Iraque: desafios além das quatro linhas
Quem avançar do confronto entre Bolívia e Suriname encara o Iraque. A seleção asiática já enfrentou desafios antes mesmo de entrar em campo, causados pela situação geopolítica na região.
O deslocamento até o México foi um desafio logístico devido ao fechamento do espaço aéreo no Oriente Médio por causa da guerra. A federação recusou uma sugestão da FIFA de viajar 25 horas por terra, de Bagdá até a Turquia, e garantiu, em vez disso, um voo particular para preservar a segurança dos atletas.

O Iraque conquistou sua única classificação para uma Copa do Mundo há 40 anos, em 1986, no México, sob o comando do brasileiro Evaristo de Macedo. Apesar de não pontuar no torneio, a campanha foi histórica pela união nacional que promoveu em meio à Guerra Irã–Iraque.
A seleção conquistou a vaga nos playoffs depois de terminar uma espécie de repescagem interna na Ásia em terceiro lugar. Inicialmente, 18 seleções foram divididas em três chaves.
As duas primeiras colocadas de cada uma garantiram vaga na Copa. Os terceiros e quartos lugares formaram dois novos triangulares, nos quais o vencedor também se classificou, enquanto os segundos colocados disputaram um play-off para definir quem iria à repescagem mundial.

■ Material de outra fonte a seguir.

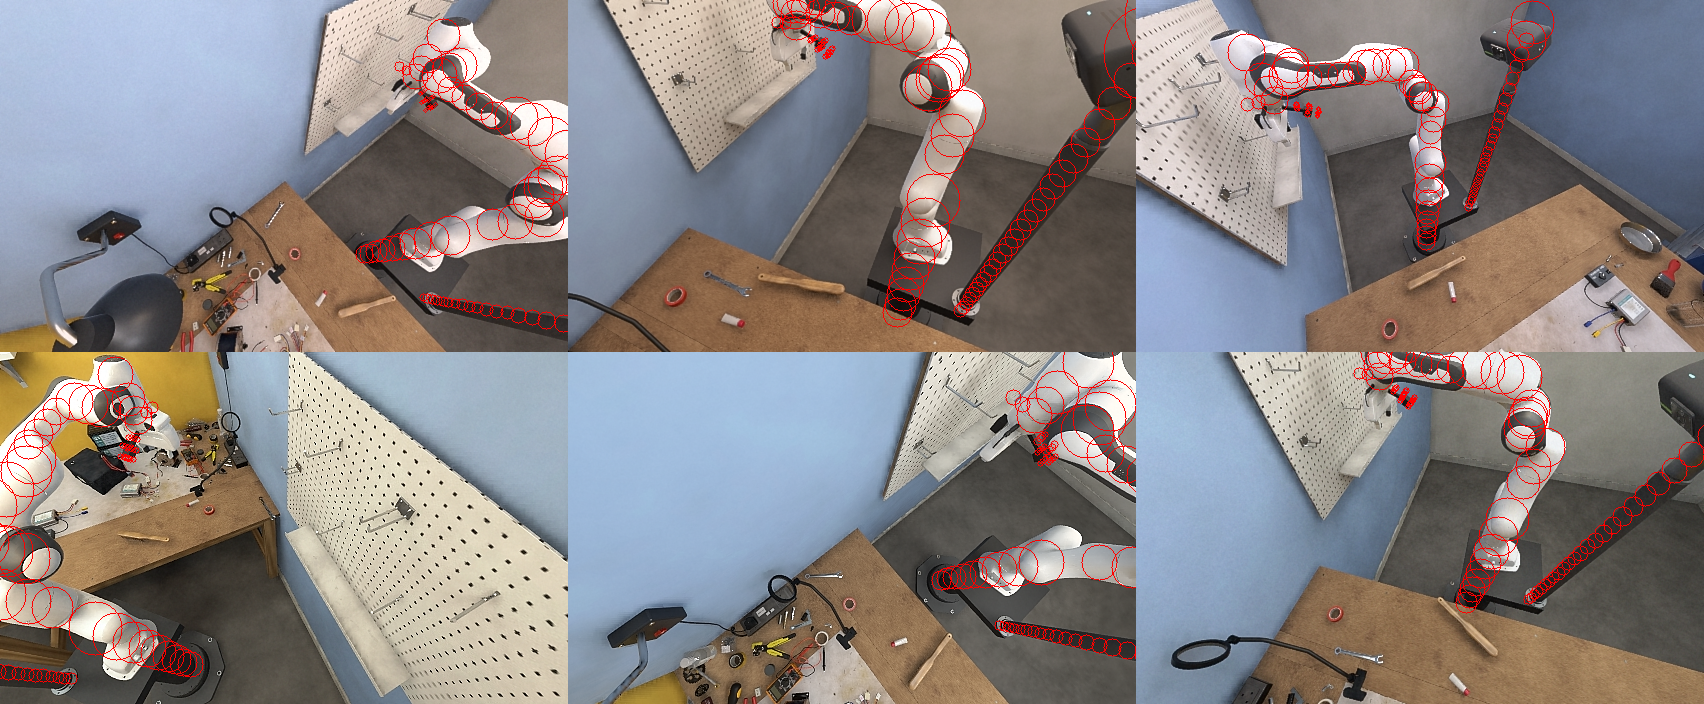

O vencedor da chave Bolívia/Suriname/Iraque entrará no Grupo I da Copa do Mundo, que conta com França, Noruega e Senegal.
RD Congo: a chance de reescrever sua história
Na outra chave, o vencedor de Nova Caledônia e Jamaica enfrenta a República Democrática do Congo. O país já participou uma vez da Copa do Mundo da FIFA, em 1974, na Alemanha, ainda como Zaire. Naquela ocasião, a campanha ficou marcada pelo medo, após o ditador Mobutu Sese Seko ameaçar a vida dos jogadores caso retornassem com resultados negativos.

Para o país, classificar-se para a Copa do Mundo é uma oportunidade de expor sua realidade ao mundo e, ao mesmo tempo, superar o trauma daquela participação. O futebol é utilizado como forma de resistência e de orgulho nacional diante de décadas de crises humanitárias e conflitos.
Os congoleses garantiram vaga na repescagem após passar por Camarões na semifinal dos play-offs das Eliminatórias e superar a Nigéria nos pênaltis na grande decisão. Esse jogo, porém, teve uma grande dose de polêmica nos bastidores.
A Nigéria solicitou à FIFA a exclusão da RD Congo da repescagem para a Copa de 2026, alegando a escalação irregular de nove jogadores. O foco da denúncia recai sobre atletas como Aaron Wan-Bissaka e Arthur Masuaku, que teriam falhas no processo de mudança de elegibilidade após defenderem seleções europeias na base. A FIFA rejeitou a petição e manteve o resultado de campo.
A seleção vencedora da chave RD Congo/Nova Caledônia/Jamaica entrará no Grupo K da Copa do Mundo, ao lado de Portugal, Colômbia e Uzbequistão.
Independentemente de quem se classifique, sonhos se tornarão realidade e o futebol escreverá mais uma daquelas belas páginas de emoção, que ficará marcada na memória de toda uma nação.